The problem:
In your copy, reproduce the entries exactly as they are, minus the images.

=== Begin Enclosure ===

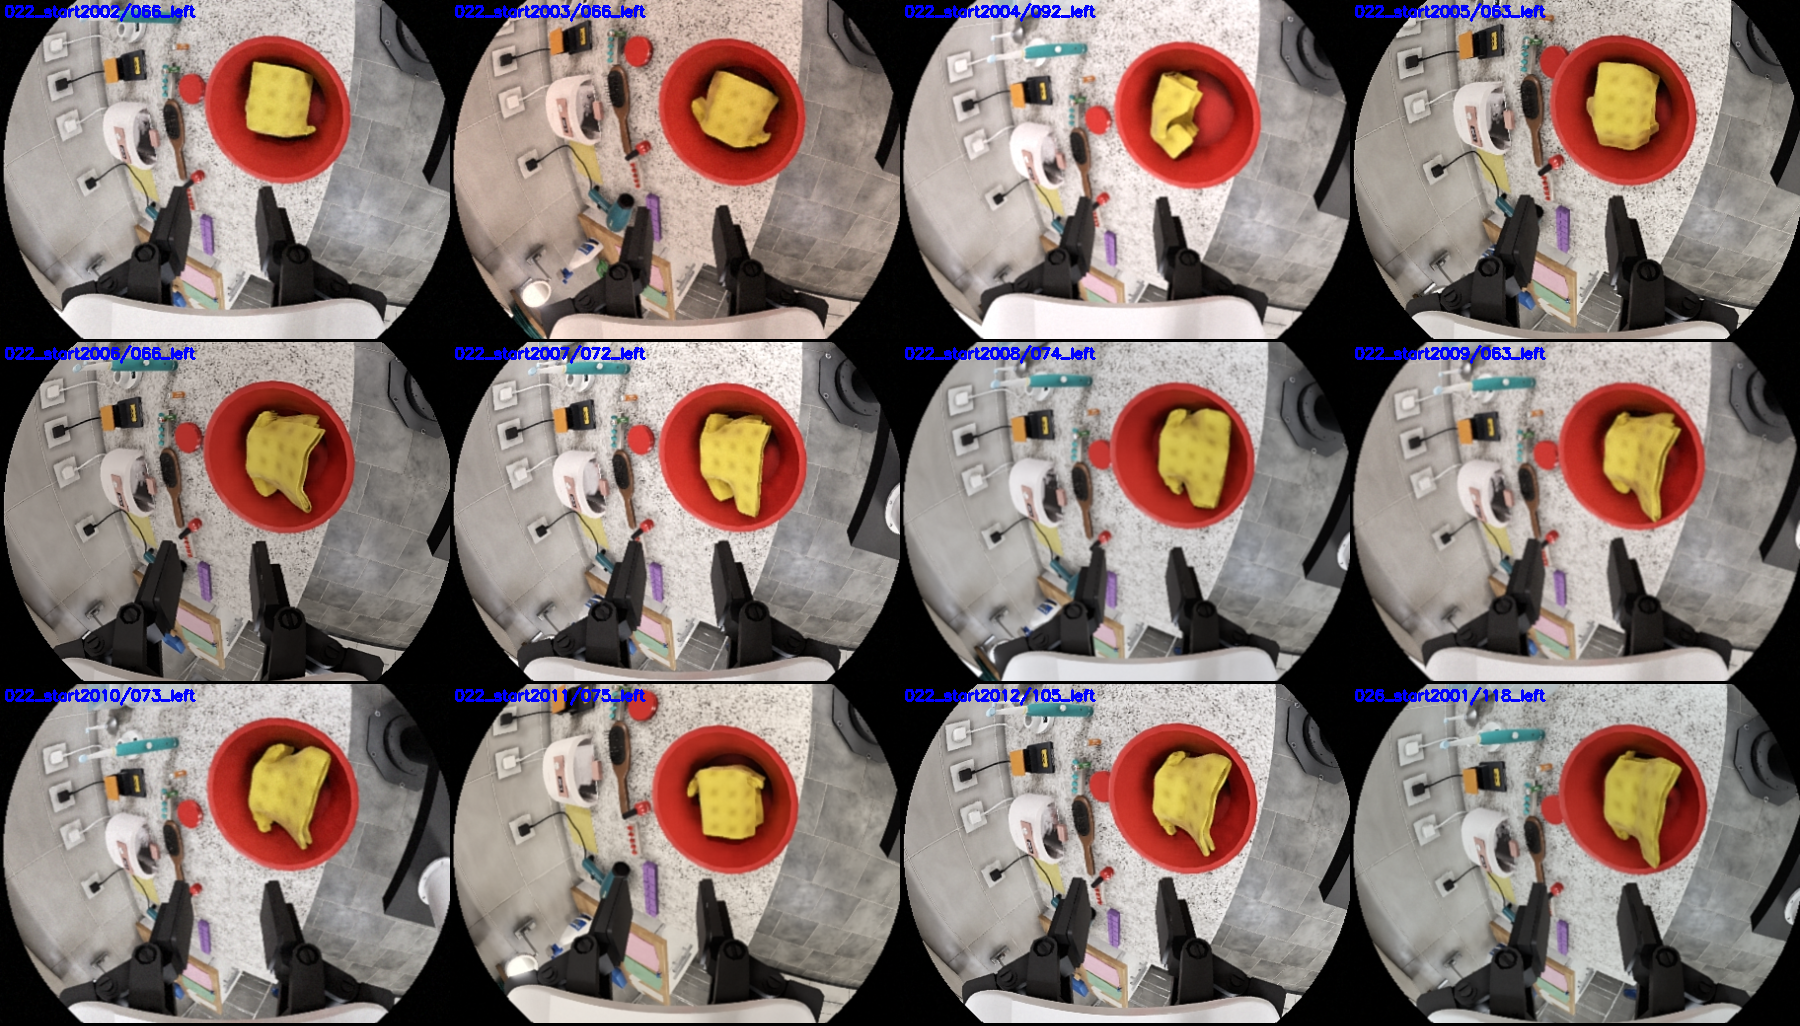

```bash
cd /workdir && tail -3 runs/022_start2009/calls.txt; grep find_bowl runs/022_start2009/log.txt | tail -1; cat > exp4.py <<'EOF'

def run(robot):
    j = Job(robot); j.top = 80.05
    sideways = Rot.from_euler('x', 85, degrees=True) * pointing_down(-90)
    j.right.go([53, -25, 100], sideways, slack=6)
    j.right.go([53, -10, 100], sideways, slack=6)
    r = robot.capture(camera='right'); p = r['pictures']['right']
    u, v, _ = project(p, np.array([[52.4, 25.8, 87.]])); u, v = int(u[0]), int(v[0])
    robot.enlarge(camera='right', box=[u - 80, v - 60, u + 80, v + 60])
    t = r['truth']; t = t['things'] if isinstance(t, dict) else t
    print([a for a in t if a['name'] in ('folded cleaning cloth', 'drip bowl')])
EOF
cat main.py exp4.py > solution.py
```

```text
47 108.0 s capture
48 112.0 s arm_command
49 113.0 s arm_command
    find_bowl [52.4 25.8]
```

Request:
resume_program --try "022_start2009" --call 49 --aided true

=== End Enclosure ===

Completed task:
```bash
cd /workdir && tail -3 runs/022_start2009/calls.txt; grep find_bowl runs/022_start2009/log.txt | tail -1; cat > exp4.py <<'EOF'

def run(robot):
    j = Job(robot); j.top = 80.05
    sideways = Rot.from_euler('x', 85, degrees=True) * pointing_down(-90)
    j.right.go([53, -25, 100], sideways, slack=6)
    j.right.go([53, -10, 100], sideways, slack=6)
    r = robot.capture(camera='right'); p = r['pictures']['right']
    u, v, _ = project(p, np.array([[52.4, 25.8, 87.]])); u, v = int(u[0]), int(v[0])
    robot.enlarge(camera='right', box=[u - 80, v - 60, u + 80, v + 60])
    t = r['truth']; t = t['things'] if isinstance(t, dict) else t
    print([a for a in t if a['name'] in ('folded cleaning cloth', 'drip bowl')])
EOF
cat main.py exp4.py > solution.py
```

```text
47 108.0 s capture
48 112.0 s arm_command
49 113.0 s arm_command
    find_bowl [52.4 25.8]
```

Request:
resume_program --try "022_start2009" --call 49 --aided true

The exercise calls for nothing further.